When a member of a family is sick, the whole family can be affected. This report examines whether having an uninsured member of the family might affect the entire family, also. More than 38 million Americans are uninsured.1 In addition to the personal consequences for those people without coverage, another nearly 20 million immediate family members who are insured may also be affected by the lack of coverage of others in the family.2,3 This report will assess the literature on the physical and psychological health consequences as well as financial effects on the entire family unit of having one or more members uninsured.

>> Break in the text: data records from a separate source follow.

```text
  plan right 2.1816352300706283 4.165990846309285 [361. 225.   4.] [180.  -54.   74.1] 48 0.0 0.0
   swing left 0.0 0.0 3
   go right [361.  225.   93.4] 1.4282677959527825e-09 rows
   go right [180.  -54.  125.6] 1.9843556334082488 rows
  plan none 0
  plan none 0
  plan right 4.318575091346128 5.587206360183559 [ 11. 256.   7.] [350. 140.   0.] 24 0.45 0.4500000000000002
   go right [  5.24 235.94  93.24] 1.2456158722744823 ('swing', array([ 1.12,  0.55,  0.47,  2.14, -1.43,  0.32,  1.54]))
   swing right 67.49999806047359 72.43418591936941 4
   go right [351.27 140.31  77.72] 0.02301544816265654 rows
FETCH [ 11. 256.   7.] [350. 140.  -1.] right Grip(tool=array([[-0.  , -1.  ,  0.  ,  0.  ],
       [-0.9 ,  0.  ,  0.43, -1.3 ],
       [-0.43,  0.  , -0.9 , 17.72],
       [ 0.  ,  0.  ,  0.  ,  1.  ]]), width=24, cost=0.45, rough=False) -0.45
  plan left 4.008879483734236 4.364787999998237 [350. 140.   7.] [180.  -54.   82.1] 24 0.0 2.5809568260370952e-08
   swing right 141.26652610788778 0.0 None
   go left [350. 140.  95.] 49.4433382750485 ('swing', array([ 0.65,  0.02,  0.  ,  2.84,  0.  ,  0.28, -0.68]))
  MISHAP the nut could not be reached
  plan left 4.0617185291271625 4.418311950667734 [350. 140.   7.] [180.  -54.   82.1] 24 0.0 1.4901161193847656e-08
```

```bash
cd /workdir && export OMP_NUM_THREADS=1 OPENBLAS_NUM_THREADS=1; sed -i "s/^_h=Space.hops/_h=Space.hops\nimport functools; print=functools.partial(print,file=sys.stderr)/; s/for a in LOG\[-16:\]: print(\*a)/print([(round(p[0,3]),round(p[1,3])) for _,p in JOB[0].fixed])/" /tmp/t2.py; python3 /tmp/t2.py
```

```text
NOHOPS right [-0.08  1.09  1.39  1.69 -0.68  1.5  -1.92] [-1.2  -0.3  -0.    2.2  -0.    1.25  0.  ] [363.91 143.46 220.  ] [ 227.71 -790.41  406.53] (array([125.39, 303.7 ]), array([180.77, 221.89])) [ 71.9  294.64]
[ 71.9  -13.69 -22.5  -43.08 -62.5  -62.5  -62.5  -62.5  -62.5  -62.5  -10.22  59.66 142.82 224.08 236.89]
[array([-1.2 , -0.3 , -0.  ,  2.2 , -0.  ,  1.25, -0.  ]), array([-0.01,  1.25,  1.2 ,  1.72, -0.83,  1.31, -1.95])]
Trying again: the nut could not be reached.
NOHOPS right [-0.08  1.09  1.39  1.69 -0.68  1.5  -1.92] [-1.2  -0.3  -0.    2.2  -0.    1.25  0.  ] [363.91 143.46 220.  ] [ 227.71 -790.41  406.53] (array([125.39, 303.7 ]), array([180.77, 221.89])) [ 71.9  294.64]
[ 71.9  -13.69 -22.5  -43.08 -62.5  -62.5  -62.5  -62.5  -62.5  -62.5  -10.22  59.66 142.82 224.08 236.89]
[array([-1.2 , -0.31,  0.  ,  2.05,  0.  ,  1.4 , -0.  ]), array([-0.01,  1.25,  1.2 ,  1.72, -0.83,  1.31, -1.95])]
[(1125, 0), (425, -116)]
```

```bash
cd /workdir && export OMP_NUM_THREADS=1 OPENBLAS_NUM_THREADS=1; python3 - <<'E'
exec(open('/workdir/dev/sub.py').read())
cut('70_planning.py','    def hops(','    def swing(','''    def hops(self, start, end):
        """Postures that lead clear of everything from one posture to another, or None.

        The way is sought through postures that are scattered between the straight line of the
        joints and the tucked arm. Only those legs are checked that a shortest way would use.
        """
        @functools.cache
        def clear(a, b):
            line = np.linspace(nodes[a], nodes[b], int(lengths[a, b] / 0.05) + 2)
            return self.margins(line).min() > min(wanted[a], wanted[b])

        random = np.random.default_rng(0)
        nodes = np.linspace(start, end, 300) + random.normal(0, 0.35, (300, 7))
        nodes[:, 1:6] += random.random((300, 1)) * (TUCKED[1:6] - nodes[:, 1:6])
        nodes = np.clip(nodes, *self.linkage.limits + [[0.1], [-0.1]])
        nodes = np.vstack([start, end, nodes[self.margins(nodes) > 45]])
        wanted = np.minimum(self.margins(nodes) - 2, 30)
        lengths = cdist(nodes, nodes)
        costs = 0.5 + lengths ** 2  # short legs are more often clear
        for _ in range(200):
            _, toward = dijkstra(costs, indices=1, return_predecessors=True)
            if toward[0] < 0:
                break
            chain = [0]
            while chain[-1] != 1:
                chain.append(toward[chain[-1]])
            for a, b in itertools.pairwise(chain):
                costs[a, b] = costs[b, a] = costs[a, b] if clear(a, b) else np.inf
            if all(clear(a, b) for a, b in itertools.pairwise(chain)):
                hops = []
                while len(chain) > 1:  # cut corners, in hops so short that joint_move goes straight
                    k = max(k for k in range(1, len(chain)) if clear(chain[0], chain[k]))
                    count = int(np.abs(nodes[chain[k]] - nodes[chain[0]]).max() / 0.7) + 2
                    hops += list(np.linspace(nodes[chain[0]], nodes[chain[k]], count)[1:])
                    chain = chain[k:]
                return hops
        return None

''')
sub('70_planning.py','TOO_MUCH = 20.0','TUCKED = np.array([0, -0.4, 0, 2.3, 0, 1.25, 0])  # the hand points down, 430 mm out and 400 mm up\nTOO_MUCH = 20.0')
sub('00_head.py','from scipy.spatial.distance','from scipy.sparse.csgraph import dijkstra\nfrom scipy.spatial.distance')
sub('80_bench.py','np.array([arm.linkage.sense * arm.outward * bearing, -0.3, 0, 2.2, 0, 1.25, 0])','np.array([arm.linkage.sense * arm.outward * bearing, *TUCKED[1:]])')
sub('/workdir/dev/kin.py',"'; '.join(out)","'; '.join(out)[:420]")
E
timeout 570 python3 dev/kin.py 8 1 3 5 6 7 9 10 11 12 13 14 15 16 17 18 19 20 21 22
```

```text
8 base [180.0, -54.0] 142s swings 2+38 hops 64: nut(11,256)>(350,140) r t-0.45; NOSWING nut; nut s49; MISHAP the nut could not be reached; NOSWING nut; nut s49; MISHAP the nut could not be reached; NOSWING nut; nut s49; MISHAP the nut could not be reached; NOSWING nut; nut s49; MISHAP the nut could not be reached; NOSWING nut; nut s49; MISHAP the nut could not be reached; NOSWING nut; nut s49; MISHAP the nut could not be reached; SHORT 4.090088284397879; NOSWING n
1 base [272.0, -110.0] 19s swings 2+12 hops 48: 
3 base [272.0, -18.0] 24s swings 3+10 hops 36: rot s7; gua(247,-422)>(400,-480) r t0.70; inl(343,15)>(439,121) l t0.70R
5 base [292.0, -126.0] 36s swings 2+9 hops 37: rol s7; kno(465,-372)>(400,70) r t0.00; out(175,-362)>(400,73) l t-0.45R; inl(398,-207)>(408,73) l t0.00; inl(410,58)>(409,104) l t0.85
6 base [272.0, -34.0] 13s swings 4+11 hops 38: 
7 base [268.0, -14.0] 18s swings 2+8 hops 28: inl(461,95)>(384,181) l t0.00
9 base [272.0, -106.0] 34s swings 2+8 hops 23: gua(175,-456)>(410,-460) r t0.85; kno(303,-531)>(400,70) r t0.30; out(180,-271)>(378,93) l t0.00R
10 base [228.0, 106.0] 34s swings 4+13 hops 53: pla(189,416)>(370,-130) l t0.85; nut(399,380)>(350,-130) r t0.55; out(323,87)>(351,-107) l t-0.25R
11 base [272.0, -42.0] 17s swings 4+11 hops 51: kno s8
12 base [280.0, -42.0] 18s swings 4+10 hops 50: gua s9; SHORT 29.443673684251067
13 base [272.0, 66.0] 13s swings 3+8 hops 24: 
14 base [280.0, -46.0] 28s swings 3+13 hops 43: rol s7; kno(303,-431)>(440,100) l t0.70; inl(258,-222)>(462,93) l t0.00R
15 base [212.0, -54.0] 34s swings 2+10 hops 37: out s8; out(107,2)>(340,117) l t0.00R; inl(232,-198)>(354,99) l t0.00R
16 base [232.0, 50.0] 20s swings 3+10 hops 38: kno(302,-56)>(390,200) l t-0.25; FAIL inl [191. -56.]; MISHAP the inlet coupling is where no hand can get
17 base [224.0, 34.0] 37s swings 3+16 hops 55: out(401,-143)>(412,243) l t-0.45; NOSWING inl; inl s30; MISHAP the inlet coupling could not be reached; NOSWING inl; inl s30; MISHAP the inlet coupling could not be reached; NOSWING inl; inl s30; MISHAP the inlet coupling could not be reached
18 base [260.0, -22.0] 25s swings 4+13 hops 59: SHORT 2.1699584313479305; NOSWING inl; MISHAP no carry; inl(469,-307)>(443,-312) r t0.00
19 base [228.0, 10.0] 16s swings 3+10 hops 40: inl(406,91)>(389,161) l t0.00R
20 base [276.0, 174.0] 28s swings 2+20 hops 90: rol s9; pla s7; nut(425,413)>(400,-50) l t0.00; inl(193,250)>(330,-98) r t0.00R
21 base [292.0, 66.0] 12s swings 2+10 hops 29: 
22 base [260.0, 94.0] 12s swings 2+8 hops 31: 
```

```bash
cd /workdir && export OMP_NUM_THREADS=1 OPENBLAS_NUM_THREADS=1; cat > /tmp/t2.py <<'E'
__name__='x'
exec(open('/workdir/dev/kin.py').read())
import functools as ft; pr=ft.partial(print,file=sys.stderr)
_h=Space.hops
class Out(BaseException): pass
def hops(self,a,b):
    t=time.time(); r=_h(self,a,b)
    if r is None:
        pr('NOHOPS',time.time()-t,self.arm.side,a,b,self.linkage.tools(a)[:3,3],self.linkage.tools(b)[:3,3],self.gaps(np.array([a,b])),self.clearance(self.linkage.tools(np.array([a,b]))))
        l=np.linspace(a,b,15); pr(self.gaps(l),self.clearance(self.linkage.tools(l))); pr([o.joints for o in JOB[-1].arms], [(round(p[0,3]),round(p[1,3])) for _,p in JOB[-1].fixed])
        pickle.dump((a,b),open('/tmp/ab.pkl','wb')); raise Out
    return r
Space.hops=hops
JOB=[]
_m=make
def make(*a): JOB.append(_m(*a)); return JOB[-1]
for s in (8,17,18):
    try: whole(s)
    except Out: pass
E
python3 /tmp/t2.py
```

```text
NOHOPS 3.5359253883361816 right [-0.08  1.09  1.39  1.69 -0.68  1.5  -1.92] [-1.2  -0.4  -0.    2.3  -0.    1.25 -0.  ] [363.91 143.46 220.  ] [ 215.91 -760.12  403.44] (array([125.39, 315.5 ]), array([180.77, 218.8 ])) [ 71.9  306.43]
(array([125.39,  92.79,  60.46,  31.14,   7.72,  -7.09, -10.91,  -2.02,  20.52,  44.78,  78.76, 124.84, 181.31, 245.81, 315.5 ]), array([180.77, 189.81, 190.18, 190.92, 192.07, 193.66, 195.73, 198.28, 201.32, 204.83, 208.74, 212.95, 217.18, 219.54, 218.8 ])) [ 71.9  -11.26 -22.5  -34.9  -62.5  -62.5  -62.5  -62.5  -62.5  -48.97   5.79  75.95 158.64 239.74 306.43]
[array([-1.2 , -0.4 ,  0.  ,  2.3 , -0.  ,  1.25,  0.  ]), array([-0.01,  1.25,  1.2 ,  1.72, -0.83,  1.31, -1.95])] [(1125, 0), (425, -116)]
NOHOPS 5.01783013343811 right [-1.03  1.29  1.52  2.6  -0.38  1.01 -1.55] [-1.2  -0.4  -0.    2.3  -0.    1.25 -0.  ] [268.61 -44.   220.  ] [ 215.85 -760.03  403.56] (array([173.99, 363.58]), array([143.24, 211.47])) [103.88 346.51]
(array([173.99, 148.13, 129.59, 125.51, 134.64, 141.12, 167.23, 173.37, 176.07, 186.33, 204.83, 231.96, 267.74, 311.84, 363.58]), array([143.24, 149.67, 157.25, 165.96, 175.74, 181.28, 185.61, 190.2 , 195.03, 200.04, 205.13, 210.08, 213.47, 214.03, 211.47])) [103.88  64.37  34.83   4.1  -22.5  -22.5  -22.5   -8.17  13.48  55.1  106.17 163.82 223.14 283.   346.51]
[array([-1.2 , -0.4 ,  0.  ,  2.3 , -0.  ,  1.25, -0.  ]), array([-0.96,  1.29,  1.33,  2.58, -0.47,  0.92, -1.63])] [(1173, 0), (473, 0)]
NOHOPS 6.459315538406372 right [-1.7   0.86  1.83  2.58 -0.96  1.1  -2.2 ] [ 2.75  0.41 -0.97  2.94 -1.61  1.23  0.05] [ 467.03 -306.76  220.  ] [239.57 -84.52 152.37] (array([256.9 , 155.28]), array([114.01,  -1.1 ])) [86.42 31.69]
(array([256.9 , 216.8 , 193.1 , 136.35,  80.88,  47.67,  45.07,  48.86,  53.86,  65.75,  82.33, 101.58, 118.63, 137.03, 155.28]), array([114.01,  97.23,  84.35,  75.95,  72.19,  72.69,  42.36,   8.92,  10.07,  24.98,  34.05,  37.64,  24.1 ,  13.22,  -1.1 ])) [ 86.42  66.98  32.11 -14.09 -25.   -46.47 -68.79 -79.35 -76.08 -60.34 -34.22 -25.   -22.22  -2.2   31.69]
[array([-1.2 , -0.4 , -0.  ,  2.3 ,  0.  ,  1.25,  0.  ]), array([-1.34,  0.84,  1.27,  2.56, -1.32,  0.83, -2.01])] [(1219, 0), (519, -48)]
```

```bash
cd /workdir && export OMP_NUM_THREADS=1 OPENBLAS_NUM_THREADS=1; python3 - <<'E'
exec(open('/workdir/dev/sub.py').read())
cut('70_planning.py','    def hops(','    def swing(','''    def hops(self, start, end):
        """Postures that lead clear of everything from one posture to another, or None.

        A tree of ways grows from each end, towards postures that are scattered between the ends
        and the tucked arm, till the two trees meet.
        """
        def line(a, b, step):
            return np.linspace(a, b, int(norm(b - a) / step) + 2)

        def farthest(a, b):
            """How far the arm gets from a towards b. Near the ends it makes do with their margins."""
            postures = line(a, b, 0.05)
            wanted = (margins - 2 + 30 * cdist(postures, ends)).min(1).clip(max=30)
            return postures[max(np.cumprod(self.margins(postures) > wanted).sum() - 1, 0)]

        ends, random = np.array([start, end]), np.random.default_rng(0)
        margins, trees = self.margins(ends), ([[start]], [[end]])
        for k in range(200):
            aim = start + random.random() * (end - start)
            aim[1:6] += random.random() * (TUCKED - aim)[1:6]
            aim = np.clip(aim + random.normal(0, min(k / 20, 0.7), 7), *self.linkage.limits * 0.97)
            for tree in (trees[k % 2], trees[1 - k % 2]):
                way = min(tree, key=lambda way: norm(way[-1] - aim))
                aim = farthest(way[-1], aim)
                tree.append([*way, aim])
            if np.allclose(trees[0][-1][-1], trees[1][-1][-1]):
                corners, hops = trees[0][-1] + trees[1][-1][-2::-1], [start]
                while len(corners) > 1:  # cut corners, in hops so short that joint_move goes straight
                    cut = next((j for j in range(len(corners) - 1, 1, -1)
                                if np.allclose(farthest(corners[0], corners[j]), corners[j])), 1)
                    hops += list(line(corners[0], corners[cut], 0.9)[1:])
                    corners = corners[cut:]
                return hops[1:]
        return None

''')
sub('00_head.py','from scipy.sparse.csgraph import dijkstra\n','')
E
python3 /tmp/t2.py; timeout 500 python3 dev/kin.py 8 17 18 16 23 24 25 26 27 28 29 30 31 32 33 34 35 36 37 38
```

This report of the Institute of Medicine (IOM) Committee on the Consequences of Uninsurance provides new analyses of the effects of not having health insurance within families (see Box 1.2). The Committee builds on the first report, Coverage Matters, which examines the dynamic, fragmented structure of health insurance in the United States, the causes of uninsurance, and which individuals

1  

The Committee’s earlier reports refer to roughly 40 million uninsured individuals, based on the 1999 and 2000 Current Population Surveys (CPS). The 2001 CPS was available for this report and shows a dip to 38.7 million uninsured persons (Mills, 2001).

2  

Analyses in this report are based on tabulations of the March 2001 Current Population Survey (CPS) public use file designed to aggregate data by family units conducted by Matthew Broaddus, Center on Budget and Policy Priorities.

3  

The CPS estimates those who have been uninsured for the complete year. It has been criticized for probably over-estimating that number and underestimating the number covered by Medicaid. For example, in 1996 the CPS estimate of the number of nonelderly uninsured persons was 41 million and Medical Expenditure Panel Survey estimated 32 million for that year (Lewis et al., 1998; Fronstin, 2000). For a discussion of the main national surveys including insurance status see Coverage Matters, Appendix B.